Vita d'artista


Muottas Muragl

Stavo leggendo un nuovo saggio di Byung- Chul Han, professore di Estetica all’università di Berlino, un elogio della “Vita contemplativa, o dell’inazione”. Il filosofo sudcoreano afferma che in una società nella quale il “tempo libero” serve a rinfrancarsi dopo il lavoro, ecco che esso resta incatenato alla logica di quest’ultimo: e quale derivato del lavoro rimane un elemento funzionale alla produzione.

Il tempo davvero libero, invece, non appartiene all’ordine del lavoro, è un tempo diverso che unisce in sé intensità vitale e contemplazione, laddove oggi per “vita intensa” si intende di nuovo più prestazione e più consumo. Il nostro tempo libero non è più calma sacra e festosa, e un tempo che ammazziamo finché non emerge la noia.

La necessità di riempire tutti i vuoti, la prestazione, l’agire che sprofonda nell’azione cieca senza un attimo di pausa o tentennamento è il preludio della barbarie. “Laddove imperversa lo schematismo stimolo/reazione, bisogno/appagamento, problema/soluzione, obbiettivo/azione mirata, la vita si riduce a sopravvivenza, a nuda vita animale. È dall’inazione che la vita ottiene il proprio splendore. Se ci viene a mancare l’inazione come possibilità, finiamo per sembrare una macchina che deve solo funzionare” afferma Han, osservando pure che questa coazione ad agire si rivela un efficiente strumento di dominio. E afferma anche che se oggi una rivoluzione pare impossibile allora forse il motivo è che non abbiamo più tempo per pensare.

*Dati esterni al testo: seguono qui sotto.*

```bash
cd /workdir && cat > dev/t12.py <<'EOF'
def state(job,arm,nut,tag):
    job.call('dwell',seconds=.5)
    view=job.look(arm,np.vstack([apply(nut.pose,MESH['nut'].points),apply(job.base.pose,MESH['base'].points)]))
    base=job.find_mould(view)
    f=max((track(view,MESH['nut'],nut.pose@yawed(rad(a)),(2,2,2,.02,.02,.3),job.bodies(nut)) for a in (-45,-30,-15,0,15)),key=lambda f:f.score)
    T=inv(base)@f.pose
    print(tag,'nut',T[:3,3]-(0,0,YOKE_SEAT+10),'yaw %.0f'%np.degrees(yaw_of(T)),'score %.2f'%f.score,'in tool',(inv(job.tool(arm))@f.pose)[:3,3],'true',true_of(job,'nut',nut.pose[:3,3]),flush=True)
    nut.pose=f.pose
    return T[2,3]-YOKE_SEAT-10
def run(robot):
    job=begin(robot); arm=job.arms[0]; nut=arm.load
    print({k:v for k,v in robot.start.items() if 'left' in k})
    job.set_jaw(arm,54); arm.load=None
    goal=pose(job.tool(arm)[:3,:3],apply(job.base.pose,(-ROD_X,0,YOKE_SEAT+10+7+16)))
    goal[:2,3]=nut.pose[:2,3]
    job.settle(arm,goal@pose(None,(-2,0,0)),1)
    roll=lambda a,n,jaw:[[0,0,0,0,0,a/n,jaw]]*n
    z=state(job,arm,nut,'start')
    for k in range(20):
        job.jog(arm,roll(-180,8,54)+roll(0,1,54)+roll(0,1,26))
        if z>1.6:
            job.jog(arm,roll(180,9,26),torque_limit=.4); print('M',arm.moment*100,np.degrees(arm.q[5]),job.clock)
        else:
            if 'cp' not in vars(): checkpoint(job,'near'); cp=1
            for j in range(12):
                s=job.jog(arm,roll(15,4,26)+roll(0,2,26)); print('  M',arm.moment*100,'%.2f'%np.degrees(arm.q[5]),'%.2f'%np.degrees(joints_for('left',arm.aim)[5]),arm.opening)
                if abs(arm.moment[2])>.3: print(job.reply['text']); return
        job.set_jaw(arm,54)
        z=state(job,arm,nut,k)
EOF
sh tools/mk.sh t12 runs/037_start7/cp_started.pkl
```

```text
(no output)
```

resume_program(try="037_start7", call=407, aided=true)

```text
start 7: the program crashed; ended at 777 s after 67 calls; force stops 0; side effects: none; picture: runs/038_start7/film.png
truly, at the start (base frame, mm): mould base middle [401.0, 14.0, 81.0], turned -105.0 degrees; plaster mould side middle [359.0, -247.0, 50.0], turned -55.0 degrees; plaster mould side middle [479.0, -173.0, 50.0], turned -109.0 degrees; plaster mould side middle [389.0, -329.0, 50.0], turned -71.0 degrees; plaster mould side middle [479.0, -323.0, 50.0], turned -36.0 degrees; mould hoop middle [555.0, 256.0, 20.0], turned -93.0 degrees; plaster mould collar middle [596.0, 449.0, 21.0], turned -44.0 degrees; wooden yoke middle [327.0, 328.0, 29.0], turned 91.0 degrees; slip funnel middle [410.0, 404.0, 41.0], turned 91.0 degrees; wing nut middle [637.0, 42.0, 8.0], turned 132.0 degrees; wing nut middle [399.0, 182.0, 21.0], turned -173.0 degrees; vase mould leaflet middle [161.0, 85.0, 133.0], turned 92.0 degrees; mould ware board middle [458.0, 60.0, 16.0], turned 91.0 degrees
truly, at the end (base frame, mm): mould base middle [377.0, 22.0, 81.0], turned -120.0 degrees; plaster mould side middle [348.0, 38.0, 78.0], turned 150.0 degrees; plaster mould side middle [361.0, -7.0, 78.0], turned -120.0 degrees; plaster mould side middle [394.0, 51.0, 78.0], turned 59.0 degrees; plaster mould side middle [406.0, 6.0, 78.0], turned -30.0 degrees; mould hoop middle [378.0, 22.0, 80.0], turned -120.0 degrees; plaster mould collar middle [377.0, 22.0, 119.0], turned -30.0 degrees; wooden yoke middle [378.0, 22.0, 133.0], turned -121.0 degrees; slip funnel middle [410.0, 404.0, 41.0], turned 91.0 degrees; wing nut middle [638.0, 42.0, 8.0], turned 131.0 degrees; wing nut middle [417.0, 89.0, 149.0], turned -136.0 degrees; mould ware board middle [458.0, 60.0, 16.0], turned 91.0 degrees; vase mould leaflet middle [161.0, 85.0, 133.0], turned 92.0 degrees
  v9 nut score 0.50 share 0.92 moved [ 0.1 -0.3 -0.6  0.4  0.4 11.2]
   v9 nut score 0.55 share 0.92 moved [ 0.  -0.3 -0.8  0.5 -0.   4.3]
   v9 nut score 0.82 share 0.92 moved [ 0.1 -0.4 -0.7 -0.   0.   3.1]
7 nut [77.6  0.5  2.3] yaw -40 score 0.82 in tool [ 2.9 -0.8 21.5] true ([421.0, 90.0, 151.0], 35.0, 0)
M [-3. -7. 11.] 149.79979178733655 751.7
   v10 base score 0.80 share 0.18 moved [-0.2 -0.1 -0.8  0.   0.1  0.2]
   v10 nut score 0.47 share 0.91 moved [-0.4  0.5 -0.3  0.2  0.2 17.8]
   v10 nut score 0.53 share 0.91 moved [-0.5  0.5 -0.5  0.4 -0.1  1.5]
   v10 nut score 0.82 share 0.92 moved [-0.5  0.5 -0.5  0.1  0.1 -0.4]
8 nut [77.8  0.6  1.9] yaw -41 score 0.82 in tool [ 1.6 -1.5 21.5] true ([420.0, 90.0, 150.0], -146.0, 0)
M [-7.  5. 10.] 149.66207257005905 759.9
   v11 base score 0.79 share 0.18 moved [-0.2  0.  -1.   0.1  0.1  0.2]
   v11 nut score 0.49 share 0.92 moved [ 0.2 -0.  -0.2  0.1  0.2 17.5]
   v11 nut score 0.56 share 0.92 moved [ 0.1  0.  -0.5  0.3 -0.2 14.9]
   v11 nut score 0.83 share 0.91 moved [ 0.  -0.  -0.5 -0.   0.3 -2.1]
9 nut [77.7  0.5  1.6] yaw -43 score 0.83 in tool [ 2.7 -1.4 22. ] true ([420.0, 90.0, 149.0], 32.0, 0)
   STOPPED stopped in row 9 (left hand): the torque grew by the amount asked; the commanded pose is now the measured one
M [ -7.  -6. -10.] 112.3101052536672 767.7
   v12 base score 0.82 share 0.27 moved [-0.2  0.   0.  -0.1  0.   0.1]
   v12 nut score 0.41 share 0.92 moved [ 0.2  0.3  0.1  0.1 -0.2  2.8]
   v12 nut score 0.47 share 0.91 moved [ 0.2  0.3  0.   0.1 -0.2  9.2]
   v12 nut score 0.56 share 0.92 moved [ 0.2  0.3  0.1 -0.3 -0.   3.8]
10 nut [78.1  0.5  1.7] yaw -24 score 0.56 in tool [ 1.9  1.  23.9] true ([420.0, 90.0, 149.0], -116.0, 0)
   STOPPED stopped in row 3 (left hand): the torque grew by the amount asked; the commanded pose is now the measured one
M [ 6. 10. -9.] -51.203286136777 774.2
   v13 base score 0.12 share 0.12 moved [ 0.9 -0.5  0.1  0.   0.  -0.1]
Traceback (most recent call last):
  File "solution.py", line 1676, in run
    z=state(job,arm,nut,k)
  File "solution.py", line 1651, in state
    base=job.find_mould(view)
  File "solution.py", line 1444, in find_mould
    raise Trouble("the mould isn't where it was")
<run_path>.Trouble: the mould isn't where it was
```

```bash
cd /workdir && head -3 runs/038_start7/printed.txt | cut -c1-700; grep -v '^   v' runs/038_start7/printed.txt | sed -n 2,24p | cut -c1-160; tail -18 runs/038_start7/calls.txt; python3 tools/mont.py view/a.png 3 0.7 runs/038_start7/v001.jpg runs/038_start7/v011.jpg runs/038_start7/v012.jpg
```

Non so come il pensiero mi è andato spontaneo alla fatica di ore che feci per arrivare alla Capanna Segantini, a 2.400 mt, nel percorso alpino di Muottas Muragl, in Engadina, capanna che fu lo studio di Giovanni Segantini, ora ristoro, con una vista mozzafiato sul massiccio del Bernina e l’eccelso panorama lacustre della zona.

Segantini, in modo radicale e visionario, si trasferì là nel 1899 per poter terminare il suo Trittico della Natura per l’imminente Expo a Parigi, e una necessità assoluta di solitudine e contemplazione. Quando arrivai in alto, mi fu chiaro finalmente che per fare una grande opera bisogna imparare a lasciare il mondo e il suo rumore a se stesso, anche a rischio di sembrare dei sacrileghi oziosi. Segantini arrivò nel suo eremo sublime portando delle tele, del cibo e lì rimase finché purtroppo non morì: ci sono delle vecchie foto così uniche nel loro genere, che lo ritraggono con i quadri in mezzo alla neve, poetiche e sognanti.

“Il pensiero dell’artista moderno deve liberamente correre alle limpide e sempre fresche sorgenti della natura, eternamente giovane, eternamente bella, eternamente vergine”.